Соня последние несколько дней места себе не находила. Ни Полины, ни её отца опять не было дома, прислуга ничего не знала, а звонить Самарину после прошедшего уклончивого разговора девушка не решалась. А тут с утра нашлась пропажа! Пересилив неуверенность, Софья всё-таки решила сообщить лично.
– Она за город уехала, сказала, что утомилась от постоянного надзора.
– А как мы утомились, – не удержался от сарказма Вишневский.
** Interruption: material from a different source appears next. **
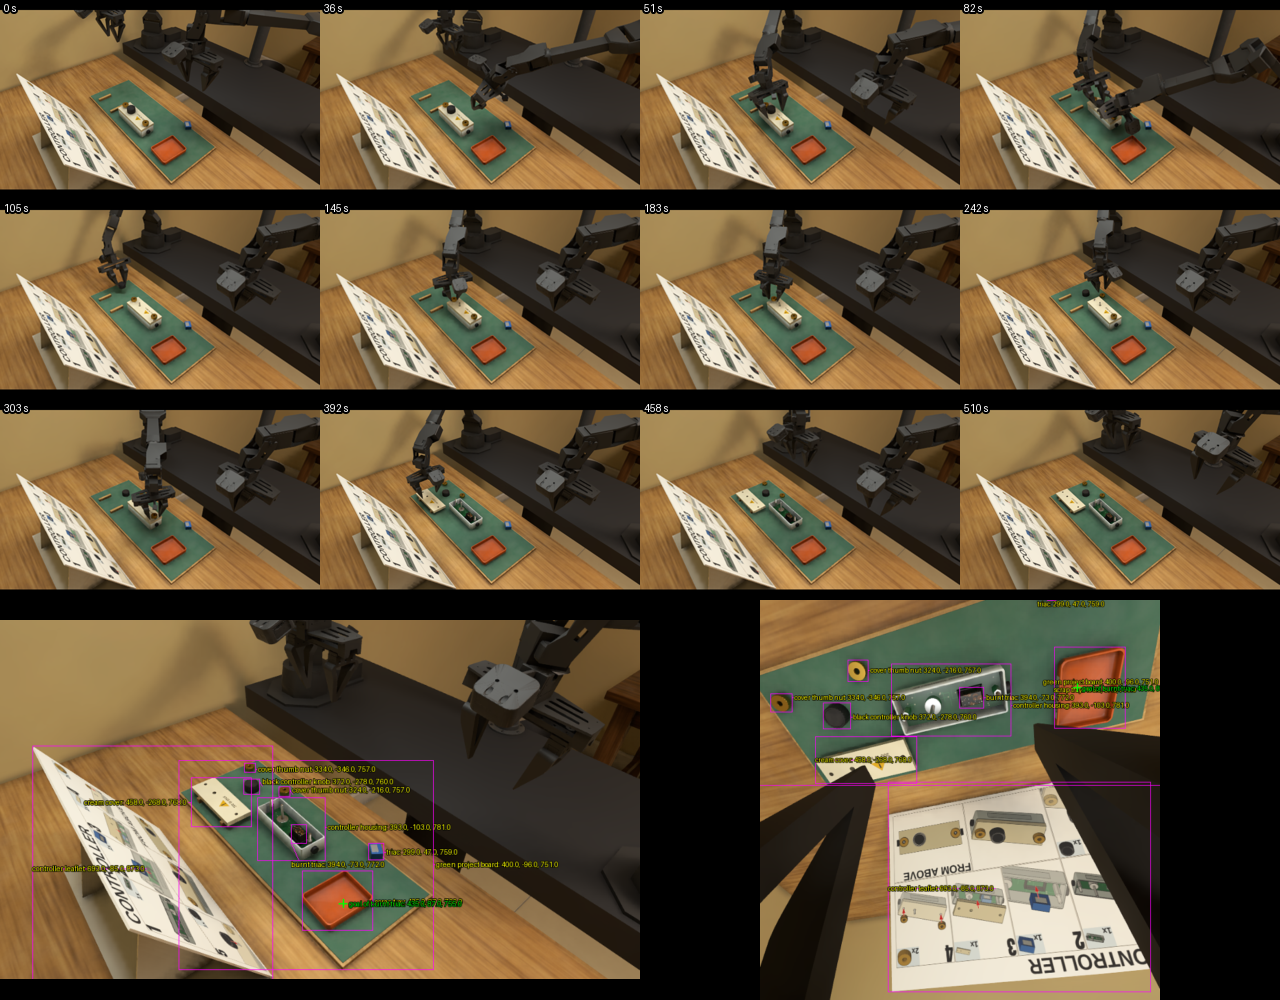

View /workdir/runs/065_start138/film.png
– Я рад, что с вами обеими всё в порядке, – улыбнулся Митя. – Лев, спасибо, отличная работа, можешь идти.
Последние дни сыщик чувствовал себя измотанным. С Соней вон невежливо совсем пообщался, когда провожал домой от училища. До сих пор неловко. Она-то в чём виновата? Хочет помочь, просто действует по своему усмотрению.
Но происшествие на реке, как ни странно, Самарина растормошило, прогнав мрачное настроение. А находка Вишневского разбудила привычный детективный азарт. Потрясающая зацепка. Корону надо беречь, как зеницу ока. Для кутюрье будет достаточно и детальных фотографий. Побеседовать с ним определённо стоит.
– А это… – Софья подошла поближе и уставилась на корону. – Ещё одна, да?
– К сожалению. Барышня далеко не из высшего света, но, увы…
– Выходит, я направила всех по ложному следу, – расстроилась девушка.
– Ошибки случаются, Соня. Твоё предположение было хорошим, но неверным. Не огорчайся, такое бывает.
– И что теперь?
– Искать дальше. Тебе случайно не известно имя Жюль Франк?
– Модельер? Нет, мы не знакомы и не заказываем у него. Мама говорит, его стиль слишком претенциозный и вычурный.
– Эта корона – его авторства и была на очередной жертве. Вопрос в том, как она туда попала. Это я и собираюсь выяснить. Хочешь помочь?
– Правда? – обрадовалась Соня. – А то ты всё время говоришь, что я действую самовольно.
– Поэтому и предлагаю, пока ты не начала что-то выяснять в одиночку. Когда модельер вернётся в Москву, поедем к нему вместе. Сыграешь роль помощницы, стенографистки. Справишься?
– Я пишу быстрее всех в классе.
«Уж лучше пусть будет под моим присмотром», – посчитал Митя. Идея взять Соню с собой возникла спонтанно. Сыщик убеждал себя, что из вежливости нужно реабилитироваться за последнюю неудачную встречу. Любопытно, заметит ли Софья что-то, чего не разглядит он сам? А ещё просто хотелось увидеться вне службы, пускай и по делу. Мысль была внезапной и удивила Дмитрия не меньше, чем невольно вырвавшееся предложение.
Но сначала, конечно, стоит навести справки об этом кутюрье. О предосторожности забывать не стоит, особенно в присутствии симпатичной барышни.
* «Ведьма» – толстая железная лопатка, насаженная на палку, которую используют вместо обувной колодки.
* Дратва – толстая просмолённая или навощённая нитка для шитья обуви.
* Шеврет – вид кожи, выделанной из овечьих и бараньих шкур.
* Хитровка – один из самых криминальных районов Москвы, пользующийся дурной славой.
* Парюра – набор ювелирных украшений, подобранных по качеству и виду камней, по материалу или по единству художественного решения.